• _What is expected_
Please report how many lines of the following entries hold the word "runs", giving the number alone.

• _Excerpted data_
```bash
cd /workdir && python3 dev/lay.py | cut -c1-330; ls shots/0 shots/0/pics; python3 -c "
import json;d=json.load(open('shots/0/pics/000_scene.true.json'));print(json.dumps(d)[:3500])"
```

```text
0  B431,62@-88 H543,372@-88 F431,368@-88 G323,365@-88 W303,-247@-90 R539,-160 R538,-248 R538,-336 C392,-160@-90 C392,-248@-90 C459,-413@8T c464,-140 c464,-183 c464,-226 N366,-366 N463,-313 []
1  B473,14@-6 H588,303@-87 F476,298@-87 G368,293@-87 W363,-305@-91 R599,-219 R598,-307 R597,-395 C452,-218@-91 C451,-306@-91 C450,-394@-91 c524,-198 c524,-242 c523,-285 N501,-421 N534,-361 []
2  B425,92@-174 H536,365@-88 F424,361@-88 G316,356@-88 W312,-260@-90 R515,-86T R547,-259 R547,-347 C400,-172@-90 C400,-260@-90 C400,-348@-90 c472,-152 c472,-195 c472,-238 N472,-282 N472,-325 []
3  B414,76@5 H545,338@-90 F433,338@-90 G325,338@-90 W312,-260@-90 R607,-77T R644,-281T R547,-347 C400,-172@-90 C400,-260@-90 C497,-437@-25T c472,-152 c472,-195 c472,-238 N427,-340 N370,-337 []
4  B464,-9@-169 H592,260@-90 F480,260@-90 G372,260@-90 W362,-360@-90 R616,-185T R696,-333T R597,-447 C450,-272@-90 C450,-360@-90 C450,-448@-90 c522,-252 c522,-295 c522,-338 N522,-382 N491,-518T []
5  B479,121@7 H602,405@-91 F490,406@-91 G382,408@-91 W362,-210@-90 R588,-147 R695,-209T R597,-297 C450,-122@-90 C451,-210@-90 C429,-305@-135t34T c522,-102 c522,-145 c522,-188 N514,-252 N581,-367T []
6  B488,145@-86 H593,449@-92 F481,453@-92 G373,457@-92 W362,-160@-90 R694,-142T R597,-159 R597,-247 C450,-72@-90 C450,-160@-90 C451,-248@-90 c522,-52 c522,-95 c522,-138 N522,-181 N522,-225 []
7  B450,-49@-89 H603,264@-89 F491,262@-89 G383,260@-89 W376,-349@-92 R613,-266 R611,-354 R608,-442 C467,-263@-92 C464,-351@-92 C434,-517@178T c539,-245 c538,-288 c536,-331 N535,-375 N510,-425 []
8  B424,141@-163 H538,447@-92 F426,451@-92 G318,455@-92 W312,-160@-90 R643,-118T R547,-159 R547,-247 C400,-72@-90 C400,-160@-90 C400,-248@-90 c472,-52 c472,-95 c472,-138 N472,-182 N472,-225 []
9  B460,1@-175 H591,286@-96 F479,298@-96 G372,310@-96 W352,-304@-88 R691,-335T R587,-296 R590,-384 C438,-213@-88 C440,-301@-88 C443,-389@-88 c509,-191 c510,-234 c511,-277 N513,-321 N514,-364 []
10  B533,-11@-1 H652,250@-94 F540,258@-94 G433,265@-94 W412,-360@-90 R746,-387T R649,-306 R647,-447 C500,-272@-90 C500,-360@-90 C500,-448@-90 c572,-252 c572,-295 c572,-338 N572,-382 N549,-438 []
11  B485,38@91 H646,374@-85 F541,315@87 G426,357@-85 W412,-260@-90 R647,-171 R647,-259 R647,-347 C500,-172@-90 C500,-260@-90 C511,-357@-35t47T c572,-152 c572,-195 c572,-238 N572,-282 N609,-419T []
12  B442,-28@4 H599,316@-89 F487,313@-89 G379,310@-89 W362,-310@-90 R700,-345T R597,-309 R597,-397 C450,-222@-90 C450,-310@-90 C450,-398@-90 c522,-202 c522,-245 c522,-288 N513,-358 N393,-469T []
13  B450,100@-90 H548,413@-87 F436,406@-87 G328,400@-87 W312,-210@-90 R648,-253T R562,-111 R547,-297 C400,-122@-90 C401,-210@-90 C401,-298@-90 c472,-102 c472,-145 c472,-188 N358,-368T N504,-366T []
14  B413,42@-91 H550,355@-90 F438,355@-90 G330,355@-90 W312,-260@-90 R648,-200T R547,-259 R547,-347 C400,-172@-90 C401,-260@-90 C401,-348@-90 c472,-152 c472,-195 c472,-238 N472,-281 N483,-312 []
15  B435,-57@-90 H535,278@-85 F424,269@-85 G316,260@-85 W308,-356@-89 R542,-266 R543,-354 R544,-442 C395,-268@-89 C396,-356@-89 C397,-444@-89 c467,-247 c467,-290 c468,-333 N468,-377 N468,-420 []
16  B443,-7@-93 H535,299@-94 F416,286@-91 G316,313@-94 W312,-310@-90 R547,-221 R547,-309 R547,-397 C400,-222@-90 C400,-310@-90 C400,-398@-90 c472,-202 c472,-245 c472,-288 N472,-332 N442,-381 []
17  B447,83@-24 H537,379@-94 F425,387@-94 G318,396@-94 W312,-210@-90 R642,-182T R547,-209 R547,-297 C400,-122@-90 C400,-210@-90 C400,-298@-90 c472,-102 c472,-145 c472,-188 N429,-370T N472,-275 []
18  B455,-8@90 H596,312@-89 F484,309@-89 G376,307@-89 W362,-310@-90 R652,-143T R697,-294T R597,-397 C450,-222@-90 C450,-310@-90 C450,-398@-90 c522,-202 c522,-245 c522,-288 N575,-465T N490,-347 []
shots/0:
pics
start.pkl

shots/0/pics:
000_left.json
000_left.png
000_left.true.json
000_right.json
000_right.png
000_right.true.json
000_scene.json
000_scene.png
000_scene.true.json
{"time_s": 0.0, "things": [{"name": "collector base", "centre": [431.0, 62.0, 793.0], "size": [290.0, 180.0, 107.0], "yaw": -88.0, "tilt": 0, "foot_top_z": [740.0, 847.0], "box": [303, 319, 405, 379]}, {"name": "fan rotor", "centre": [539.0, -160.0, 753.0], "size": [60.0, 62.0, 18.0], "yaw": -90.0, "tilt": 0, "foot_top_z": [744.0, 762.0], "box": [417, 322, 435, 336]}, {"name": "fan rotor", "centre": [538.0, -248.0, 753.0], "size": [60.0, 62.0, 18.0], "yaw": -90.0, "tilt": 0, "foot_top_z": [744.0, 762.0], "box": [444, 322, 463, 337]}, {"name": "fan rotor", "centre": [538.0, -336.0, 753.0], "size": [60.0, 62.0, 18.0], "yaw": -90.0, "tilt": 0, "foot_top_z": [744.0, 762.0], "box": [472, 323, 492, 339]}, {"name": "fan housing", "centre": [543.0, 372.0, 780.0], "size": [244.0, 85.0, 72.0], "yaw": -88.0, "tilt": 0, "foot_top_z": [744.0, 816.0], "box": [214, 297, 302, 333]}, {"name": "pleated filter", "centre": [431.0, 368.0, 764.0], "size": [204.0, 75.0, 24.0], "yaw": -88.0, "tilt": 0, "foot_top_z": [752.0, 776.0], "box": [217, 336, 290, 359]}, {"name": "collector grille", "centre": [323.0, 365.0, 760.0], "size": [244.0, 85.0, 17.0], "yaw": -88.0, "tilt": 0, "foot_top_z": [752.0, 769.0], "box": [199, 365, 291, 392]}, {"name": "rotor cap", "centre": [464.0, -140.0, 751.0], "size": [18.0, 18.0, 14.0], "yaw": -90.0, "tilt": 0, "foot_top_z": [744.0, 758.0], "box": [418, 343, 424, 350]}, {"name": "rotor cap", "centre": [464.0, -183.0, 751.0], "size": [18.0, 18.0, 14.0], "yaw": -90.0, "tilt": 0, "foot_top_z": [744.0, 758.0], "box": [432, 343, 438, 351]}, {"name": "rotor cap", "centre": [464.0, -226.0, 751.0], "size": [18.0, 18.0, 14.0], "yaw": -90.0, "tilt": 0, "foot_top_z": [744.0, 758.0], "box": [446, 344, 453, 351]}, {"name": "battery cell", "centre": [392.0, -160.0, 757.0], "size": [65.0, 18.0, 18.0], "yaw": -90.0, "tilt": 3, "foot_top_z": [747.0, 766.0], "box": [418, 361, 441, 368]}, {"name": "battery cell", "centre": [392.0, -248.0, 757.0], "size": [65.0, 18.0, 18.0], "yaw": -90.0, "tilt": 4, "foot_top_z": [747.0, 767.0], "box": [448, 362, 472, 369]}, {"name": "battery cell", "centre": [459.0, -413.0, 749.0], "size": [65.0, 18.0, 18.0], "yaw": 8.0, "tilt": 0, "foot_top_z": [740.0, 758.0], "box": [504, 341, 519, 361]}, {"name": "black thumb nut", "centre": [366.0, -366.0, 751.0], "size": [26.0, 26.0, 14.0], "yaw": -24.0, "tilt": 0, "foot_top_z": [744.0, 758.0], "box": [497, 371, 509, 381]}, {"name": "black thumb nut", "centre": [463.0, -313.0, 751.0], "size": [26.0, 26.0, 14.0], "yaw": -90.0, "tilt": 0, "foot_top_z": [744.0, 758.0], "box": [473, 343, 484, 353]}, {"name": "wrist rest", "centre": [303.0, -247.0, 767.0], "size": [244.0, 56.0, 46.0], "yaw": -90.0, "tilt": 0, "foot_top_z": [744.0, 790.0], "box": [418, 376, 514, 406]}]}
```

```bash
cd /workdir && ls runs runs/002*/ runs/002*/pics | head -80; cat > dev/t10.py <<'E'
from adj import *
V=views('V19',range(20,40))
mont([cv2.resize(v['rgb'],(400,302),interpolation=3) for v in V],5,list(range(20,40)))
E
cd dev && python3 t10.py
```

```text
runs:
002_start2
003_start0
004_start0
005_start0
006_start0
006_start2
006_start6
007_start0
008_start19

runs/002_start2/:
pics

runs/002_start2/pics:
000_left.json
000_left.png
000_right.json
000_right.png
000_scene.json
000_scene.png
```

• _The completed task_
4